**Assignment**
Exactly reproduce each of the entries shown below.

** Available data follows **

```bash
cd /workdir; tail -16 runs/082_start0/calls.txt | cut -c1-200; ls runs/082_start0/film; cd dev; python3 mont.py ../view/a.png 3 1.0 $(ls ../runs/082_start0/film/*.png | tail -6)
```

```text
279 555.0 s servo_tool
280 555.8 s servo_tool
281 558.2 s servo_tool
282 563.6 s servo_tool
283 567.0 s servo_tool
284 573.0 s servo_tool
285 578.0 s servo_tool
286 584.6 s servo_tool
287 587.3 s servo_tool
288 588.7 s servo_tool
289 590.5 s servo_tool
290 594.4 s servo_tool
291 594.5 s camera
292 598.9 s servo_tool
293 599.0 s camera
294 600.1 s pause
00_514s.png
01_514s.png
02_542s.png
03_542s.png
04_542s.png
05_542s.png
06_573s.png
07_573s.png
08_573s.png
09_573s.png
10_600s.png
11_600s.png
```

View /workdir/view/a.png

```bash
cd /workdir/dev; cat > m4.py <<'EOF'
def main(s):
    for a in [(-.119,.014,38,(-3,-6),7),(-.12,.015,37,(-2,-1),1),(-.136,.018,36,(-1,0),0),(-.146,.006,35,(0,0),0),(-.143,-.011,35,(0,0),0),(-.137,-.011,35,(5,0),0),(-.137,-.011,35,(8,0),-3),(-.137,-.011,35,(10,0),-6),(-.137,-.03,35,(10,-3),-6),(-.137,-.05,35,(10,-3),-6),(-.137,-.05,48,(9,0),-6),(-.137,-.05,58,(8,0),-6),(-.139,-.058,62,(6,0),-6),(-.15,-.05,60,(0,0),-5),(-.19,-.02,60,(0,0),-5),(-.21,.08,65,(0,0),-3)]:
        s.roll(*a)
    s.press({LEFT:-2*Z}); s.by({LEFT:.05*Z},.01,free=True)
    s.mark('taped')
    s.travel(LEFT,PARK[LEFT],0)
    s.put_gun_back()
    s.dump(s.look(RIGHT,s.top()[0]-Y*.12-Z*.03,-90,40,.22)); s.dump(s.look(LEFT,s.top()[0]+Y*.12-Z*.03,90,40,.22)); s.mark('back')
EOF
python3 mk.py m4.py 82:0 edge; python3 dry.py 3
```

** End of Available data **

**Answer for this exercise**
```bash
cd /workdir; tail -16 runs/082_start0/calls.txt | cut -c1-200; ls runs/082_start0/film; cd dev; python3 mont.py ../view/a.png 3 1.0 $(ls ../runs/082_start0/film/*.png | tail -6)
```

```text
279 555.0 s servo_tool
280 555.8 s servo_tool
281 558.2 s servo_tool
282 563.6 s servo_tool
283 567.0 s servo_tool
284 573.0 s servo_tool
285 578.0 s servo_tool
286 584.6 s servo_tool
287 587.3 s servo_tool
288 588.7 s servo_tool
289 590.5 s servo_tool
290 594.4 s servo_tool
291 594.5 s camera
292 598.9 s servo_tool
293 599.0 s camera
294 600.1 s pause
00_514s.png
01_514s.png
02_542s.png
03_542s.png
04_542s.png
05_542s.png
06_573s.png
07_573s.png
08_573s.png
09_573s.png
10_600s.png
11_600s.png
```

View /workdir/view/a.png

```bash
cd /workdir/dev; cat > m4.py <<'EOF'
def main(s):
    for a in [(-.119,.014,38,(-3,-6),7),(-.12,.015,37,(-2,-1),1),(-.136,.018,36,(-1,0),0),(-.146,.006,35,(0,0),0),(-.143,-.011,35,(0,0),0),(-.137,-.011,35,(5,0),0),(-.137,-.011,35,(8,0),-3),(-.137,-.011,35,(10,0),-6),(-.137,-.03,35,(10,-3),-6),(-.137,-.05,35,(10,-3),-6),(-.137,-.05,48,(9,0),-6),(-.137,-.05,58,(8,0),-6),(-.139,-.058,62,(6,0),-6),(-.15,-.05,60,(0,0),-5),(-.19,-.02,60,(0,0),-5),(-.21,.08,65,(0,0),-3)]:
        s.roll(*a)
    s.press({LEFT:-2*Z}); s.by({LEFT:.05*Z},.01,free=True)
    s.mark('taped')
    s.travel(LEFT,PARK[LEFT],0)
    s.put_gun_back()
    s.dump(s.look(RIGHT,s.top()[0]-Y*.12-Z*.03,-90,40,.22)); s.dump(s.look(LEFT,s.top()[0]+Y*.12-Z*.03,90,40,.22)); s.mark('back')
EOF
python3 mk.py m4.py 82:0 edge; python3 dry.py 3
```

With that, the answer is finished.